La première fois en l’an 2000, dans Le meurtrier à la rose, et la deuxième en 2001 dans Le couloir de la vie à la mort.

Tout commence quelques mois avant le Festival de court métrage organisé en l’an 2000 par la Mauritius Film Development Corporation. Deepak, Khema Miguel, Bruno Miguel et quelques amis décident de monter un groupe pour s’adonner à leur passion pour le cinéma. « Le Majuscule » prend forme.

Des amis se réunissent après le boulot pour mettre en place des sketchs. Sous la houlette de Khema et Bruno, qui ont fait leurs premières armes sur les planches dans une troupe de théâtre, Deepak et ses amis apprennent les ficelles du métier.

Puis, l’idée leur vient de présenter un court métrage, Le meurtrier à la rose, au festival. Khema s’attelle au scénario et Bruno distribue les rôles. Deepak est Howard, l’un des trois policiers dans le film : « Ce n’est pas évident d’interpréter un rôle, surtout qu’on n’a jamais pris de cours d’art dramatique. Bruno m’a aidé à me mettre dans la peau d’un flic. J’ai vu beaucoup de polars et j’ai observé les policiers. Puis, je suis entré dans mon rôle. »
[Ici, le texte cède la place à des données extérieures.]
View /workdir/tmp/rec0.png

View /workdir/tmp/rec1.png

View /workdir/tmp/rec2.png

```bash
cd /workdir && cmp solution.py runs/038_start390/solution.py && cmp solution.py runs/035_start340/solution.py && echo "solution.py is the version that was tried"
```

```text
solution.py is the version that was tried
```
Pendant un mois, le groupe met les bouchées doubles, répétant et tournant après le travail, pendant le week-end et la nuit. Deepak s’investit à fond et aide également aux prises de vue. Résultat, Le meurtrier à la rose est nominé au festival.

Un début prometteur qui pousse « Le Majuscule » à enchaîner des sketchs. L’année suivante, ils se présentent au festival avec un court-métrage sur le sida.

« Nous voulions à travers Le couloir de la vie à la mort sensibiliser les jeunes au sida, les mettre en garde contre un style de vie qui pourrait les amener à contracter cette maladie, et surtout sensibiliser les parents », explique Deepak.

Le tournage est difficile, car le sujet est très délicat. Le personnage principal, Kelly, une jeune droguée, échoue dans un centre après avoir été rejetée par ses parents qui ont appris sa séropositivité. Le père, homme influent, et la mère, complètement sous la coupe de son mari, passent le plus clair de leur temps dans des dîners et cocktails, délaissant leur fille qui finit par tomber dans la drogue. Par peur d’être montrés du doigt, ils préfèrent renier leur enfant malade. Mais alors que Kelly est sur le point de mourir, les parents, sur l’insistance du directeur du centre, décident de renouer avec elle. Mais ils arrivent trop tard…

Le scénario est classique, mais l’on retient avant tout le message qui clôt cette oeuvre : « Réagissez avant qu’il ne soit trop tard ». Un avertissement dédié aux parents mais aussi à la société et aux décideurs.

« Je joue l’un des sidéens du centre. J’écoute Kelly raconter son histoire, comment elle a basculé. Mais en même temps, j’ai pris conscience de la mort, de la souffrance qui accompagne chaque jour les malades du sida. Je les vois maintenant autrement », raconte Deepak. Chaque personnage qu’il interprète – il a également mis en scène le court métrage – lui donne un peu plus envie de faire carrière dans le cinéma.

Sa prochaine étape, prendre des cours d’art dramatique, ici ou ailleurs. Pour étoffer ses connaissances. En attendant, il regarde en moyenne dix films par semaine, parfois plus. « Je suis un boulimique de films, européens et indiens. L’œuvre qui m’a le plus marqué, La ligne verte. Le personnage de John Coffee est inégalable. J’aime aussi Louis de Funès pour ses mimiques que j’imite de temps en temps », confie Deepak.

Travaillant à la conciergerie de l’hôtel Hilton, le jeune homme s’est fait des amis venant des quatre coins du monde. « J’aime rencontrer des gens différents ; à travers eux, je découvre des univers divers et passionnants. C’est une façon de s’ouvrir aux autres. »

Deepak Leelumber a tourné dans deux court-métrages : Le meurtrier à la rose et Le couloir de la vie à la mort.